This system is self-regulating, in the sense that it automatically ensures that over any length of time a parent will put in more or less the same amount of time that he or she receives. It turns out, however, that establishing such a token system is not enough to make a coop work properly. It is also necessary to get the number of tokens per member more or less right. To see why, suppose that there were very few tokens in circulation. Parents will want on average to hold some reserve of tokens - enough to deal with the possibility that they may want to go out a few times before they have a chance to babysit themselves and earn more tokens. Any individual parent can, of course, try to accumulate more tokens by babysitting more and going out less. But what happens if almost everyone is trying to accumulate tokens - as they will be if there are very few in circulation? One parent's decision to go out is another's opportunity to babysit. So if everyone in the coop is trying to add to his or her reserve of tokens, there will be very few opportunities to babysit. This in turn will make people even more reluctant to go out, and use up their precious token reserves; and the level of activity in the coop may decline to a disappointingly low level.

The solution to this problem is, of course, simply to issue more Popsicle sticks. But not too many - because an excess of popsicle sticks can pose an equally severe problem. Suppose that almost everyone in the coop has more sticks than they need; then they will be eager to go out, but reluctant to babysit. It will therefore become hard to find babysitters - and since opportunities to use popsicle sticks will become rare, people will become even less willing to spend time and effort earning them. Too many tokens in circulation, then, can be just as destructive as too few.
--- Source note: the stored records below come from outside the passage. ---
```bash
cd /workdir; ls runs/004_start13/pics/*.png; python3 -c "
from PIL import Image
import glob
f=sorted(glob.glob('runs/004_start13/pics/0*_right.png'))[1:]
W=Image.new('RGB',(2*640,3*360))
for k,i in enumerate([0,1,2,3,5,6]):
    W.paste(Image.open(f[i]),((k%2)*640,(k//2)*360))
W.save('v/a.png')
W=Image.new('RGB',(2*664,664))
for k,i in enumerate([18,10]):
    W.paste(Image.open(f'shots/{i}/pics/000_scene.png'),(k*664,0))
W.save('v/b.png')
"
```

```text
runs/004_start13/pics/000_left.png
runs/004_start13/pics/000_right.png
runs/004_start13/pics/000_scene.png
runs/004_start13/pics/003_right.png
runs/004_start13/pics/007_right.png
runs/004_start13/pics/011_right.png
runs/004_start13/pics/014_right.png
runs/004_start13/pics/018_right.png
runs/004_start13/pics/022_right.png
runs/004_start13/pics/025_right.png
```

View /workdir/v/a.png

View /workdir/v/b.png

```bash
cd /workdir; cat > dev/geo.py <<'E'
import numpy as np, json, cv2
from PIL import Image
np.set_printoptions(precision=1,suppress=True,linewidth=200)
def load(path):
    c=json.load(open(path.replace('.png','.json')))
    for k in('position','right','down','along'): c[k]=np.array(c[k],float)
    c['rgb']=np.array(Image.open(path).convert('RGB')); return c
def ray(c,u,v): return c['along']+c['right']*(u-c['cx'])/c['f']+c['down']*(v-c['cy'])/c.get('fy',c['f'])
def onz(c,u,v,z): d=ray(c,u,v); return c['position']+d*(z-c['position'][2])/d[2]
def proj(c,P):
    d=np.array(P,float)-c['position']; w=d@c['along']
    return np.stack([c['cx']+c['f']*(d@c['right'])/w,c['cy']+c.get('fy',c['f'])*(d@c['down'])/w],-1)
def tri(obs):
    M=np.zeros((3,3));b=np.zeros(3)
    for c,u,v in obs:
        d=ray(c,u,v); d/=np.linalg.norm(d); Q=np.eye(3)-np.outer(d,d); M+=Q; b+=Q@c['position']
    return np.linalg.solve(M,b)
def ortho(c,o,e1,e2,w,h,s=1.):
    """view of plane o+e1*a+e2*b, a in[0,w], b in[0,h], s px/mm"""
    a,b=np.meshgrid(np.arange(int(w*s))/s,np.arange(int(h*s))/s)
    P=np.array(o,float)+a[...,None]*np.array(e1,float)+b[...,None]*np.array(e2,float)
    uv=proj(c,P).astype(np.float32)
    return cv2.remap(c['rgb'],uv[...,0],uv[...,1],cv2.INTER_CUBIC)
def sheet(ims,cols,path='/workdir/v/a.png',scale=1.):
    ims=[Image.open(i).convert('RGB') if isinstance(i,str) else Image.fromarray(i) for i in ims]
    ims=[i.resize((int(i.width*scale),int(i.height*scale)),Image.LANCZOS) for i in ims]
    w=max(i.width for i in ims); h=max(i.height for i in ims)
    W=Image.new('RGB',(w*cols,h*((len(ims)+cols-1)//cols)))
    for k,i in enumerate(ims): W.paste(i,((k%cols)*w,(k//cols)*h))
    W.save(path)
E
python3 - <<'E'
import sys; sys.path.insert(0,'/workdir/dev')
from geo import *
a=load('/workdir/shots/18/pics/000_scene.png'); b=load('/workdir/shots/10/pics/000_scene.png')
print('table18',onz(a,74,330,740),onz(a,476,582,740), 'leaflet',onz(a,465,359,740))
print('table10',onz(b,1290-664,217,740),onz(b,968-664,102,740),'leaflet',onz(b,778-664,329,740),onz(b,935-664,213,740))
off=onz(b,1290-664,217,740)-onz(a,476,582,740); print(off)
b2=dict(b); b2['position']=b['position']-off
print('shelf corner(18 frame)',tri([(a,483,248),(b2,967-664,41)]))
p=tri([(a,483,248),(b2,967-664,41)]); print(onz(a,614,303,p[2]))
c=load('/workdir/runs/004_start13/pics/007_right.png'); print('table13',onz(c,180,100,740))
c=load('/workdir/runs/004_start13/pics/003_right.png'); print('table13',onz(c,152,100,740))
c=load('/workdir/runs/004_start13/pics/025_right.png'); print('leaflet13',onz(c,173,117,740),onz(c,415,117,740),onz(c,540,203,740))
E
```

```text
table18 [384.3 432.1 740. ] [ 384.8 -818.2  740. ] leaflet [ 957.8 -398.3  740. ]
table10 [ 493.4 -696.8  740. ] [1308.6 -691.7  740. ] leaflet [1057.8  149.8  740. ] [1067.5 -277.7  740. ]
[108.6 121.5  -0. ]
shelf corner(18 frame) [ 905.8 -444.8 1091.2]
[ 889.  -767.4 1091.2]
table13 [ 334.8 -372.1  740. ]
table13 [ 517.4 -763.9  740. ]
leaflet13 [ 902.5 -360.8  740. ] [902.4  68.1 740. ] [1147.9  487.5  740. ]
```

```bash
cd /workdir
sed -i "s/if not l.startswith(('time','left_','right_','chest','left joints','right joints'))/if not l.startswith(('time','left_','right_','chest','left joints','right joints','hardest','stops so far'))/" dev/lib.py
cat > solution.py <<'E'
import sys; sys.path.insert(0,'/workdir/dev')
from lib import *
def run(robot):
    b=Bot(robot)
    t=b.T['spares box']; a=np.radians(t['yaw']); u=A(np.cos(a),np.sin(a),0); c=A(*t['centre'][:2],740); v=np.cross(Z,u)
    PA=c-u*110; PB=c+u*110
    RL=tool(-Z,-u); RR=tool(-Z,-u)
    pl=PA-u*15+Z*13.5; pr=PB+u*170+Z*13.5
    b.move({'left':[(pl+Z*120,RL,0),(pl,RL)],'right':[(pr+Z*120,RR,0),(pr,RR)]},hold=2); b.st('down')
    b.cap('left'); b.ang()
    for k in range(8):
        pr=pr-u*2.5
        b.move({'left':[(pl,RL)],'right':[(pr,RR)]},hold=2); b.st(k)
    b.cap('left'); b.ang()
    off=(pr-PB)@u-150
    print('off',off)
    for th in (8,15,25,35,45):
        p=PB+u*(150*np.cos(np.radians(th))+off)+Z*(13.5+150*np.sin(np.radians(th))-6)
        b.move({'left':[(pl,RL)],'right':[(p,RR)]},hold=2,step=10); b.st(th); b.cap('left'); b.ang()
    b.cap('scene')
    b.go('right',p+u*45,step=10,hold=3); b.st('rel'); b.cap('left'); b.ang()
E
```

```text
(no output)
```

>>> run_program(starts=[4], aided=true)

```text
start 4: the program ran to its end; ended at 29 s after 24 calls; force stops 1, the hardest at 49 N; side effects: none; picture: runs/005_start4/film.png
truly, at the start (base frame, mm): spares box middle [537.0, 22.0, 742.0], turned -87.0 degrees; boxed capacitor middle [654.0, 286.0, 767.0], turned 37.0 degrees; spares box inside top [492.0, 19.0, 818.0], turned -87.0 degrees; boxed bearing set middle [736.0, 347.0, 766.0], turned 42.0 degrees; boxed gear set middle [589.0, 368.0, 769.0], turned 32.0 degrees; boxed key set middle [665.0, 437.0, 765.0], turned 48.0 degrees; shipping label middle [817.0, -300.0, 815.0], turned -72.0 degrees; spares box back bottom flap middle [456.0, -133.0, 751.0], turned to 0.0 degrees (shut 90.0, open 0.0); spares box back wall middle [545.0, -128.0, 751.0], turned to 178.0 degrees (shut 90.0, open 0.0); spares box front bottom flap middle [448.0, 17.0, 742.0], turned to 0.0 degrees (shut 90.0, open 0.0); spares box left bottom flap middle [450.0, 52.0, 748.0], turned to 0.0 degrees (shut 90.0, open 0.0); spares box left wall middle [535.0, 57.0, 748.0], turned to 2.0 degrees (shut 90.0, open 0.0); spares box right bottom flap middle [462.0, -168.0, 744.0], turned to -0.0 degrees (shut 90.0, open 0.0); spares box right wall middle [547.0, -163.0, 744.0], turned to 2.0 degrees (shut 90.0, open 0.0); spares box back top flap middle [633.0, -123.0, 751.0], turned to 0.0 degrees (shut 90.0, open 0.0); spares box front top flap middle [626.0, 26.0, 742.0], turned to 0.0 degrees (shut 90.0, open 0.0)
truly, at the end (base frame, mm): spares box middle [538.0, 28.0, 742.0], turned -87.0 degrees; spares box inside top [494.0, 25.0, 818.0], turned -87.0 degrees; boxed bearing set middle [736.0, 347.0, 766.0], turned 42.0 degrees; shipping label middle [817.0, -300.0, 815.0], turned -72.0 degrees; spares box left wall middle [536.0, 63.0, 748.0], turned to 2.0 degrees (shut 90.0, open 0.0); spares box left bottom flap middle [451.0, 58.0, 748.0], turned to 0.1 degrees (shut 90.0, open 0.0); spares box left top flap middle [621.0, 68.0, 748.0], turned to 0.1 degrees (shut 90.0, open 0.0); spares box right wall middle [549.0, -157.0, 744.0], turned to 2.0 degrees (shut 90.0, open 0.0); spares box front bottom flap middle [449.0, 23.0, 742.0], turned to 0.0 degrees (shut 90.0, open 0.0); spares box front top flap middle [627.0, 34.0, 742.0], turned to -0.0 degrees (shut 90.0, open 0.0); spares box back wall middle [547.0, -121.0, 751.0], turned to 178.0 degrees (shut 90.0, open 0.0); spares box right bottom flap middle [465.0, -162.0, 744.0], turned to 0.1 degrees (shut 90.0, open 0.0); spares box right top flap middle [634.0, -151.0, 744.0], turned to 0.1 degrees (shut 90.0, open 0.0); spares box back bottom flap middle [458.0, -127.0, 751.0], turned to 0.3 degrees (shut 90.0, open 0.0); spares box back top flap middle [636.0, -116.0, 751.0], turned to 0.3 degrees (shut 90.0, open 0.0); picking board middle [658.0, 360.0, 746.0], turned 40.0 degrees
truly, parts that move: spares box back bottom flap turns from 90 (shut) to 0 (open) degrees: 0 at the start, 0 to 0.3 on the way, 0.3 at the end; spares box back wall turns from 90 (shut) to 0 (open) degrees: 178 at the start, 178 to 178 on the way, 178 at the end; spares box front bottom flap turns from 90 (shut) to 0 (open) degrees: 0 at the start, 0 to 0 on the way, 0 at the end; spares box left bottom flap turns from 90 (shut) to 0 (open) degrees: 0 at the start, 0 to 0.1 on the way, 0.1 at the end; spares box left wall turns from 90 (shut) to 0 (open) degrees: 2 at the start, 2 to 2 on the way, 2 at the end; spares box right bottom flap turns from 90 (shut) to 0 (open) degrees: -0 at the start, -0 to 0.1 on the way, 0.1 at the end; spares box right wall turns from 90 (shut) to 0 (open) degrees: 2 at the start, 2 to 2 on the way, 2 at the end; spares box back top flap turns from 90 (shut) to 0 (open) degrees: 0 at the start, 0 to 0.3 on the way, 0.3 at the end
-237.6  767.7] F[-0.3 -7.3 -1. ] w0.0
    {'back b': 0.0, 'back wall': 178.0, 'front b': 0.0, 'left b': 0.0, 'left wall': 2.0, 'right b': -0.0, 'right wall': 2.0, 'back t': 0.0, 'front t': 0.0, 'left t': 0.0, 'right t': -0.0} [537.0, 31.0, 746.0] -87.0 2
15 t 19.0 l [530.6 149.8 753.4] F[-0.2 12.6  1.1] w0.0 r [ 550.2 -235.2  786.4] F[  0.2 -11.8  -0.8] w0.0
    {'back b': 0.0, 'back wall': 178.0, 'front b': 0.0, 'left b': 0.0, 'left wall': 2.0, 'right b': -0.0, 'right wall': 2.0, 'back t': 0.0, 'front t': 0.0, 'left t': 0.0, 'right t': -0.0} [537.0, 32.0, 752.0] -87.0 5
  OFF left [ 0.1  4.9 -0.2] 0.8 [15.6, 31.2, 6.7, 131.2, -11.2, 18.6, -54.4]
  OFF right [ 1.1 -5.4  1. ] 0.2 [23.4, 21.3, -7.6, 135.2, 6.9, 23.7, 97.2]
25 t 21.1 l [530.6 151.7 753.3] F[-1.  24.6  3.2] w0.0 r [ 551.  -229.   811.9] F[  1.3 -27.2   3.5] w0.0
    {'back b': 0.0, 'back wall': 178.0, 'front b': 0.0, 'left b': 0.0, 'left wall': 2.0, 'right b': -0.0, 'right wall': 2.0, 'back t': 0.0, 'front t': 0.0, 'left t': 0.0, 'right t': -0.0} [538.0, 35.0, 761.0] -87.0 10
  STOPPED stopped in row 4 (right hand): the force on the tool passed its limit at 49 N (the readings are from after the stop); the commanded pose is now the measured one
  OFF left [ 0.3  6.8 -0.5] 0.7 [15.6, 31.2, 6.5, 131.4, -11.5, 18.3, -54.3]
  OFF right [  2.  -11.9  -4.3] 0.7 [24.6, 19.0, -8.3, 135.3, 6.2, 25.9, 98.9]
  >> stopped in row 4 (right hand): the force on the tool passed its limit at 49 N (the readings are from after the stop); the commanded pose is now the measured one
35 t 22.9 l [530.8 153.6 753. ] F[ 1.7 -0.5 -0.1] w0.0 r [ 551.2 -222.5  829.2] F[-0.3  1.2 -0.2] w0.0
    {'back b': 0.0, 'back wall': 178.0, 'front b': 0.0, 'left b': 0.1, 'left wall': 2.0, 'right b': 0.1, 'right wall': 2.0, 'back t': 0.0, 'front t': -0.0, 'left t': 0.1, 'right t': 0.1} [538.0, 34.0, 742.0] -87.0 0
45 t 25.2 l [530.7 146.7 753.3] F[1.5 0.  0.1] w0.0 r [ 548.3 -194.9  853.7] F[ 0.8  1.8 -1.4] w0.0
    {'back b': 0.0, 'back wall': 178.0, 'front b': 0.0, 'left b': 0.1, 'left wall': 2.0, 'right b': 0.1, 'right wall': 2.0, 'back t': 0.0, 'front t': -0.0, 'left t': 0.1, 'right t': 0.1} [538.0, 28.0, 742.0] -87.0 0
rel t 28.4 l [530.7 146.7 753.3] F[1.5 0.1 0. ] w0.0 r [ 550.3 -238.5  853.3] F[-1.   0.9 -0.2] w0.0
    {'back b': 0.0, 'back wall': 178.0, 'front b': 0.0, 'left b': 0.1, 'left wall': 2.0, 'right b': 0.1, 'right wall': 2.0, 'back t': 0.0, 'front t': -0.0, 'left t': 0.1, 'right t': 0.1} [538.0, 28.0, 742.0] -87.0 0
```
What on earth does all this have to do with the new paradigm? Well, a baby-sitting coop is a kind of miniature macroeconomy: a system in which individual decisions to spend and save are crucially interdependent, because your spending is my income and vice versa. The depressed state of a babysitting coop with too few tokens in circulation is essentially the same as that of the U.S. economy as a whole when it slips into a recession. And the ability of a Paul Volcker or an Alan Greenspan to engineer a recovery from such a recession rests on their control over the money supply - which is to say, over the number of popsicle sticks.

There are, of course, some important differences between the full-scale economy and a baby-sitting coop with at most a few dozen members. One difference is that the big economy has a capital market: individuals who are short of cash can borrow from others who are cash-rich, so that the effects of an overall shortage or abundance of money get mediated through the level of interest rates. An even more important difference involves prices. In the typical baby-sitting coop, prices are fixed: one popsicle stick buys one hour of baby-sitting, and that's that. In the big economy firms are free to change their prices - to cut prices if they are having trouble selling their product, to increase them if they think it will not hurt their sales. It turns out as a practical matter that firms are quite reluctant to cut prices (and workers are very reluctant to accept wage cuts): while prolonged recessions do eventually lead to price reductions, they do so only gradually and painfully. Firms have, however, historically been less reluctant to raise prices in boom conditions. For this reason the kind of shortage situation a coop gets into when there are too many tokens in circulation is rarely severe in market economies; excessive money creation gets dissipated in inflation instead.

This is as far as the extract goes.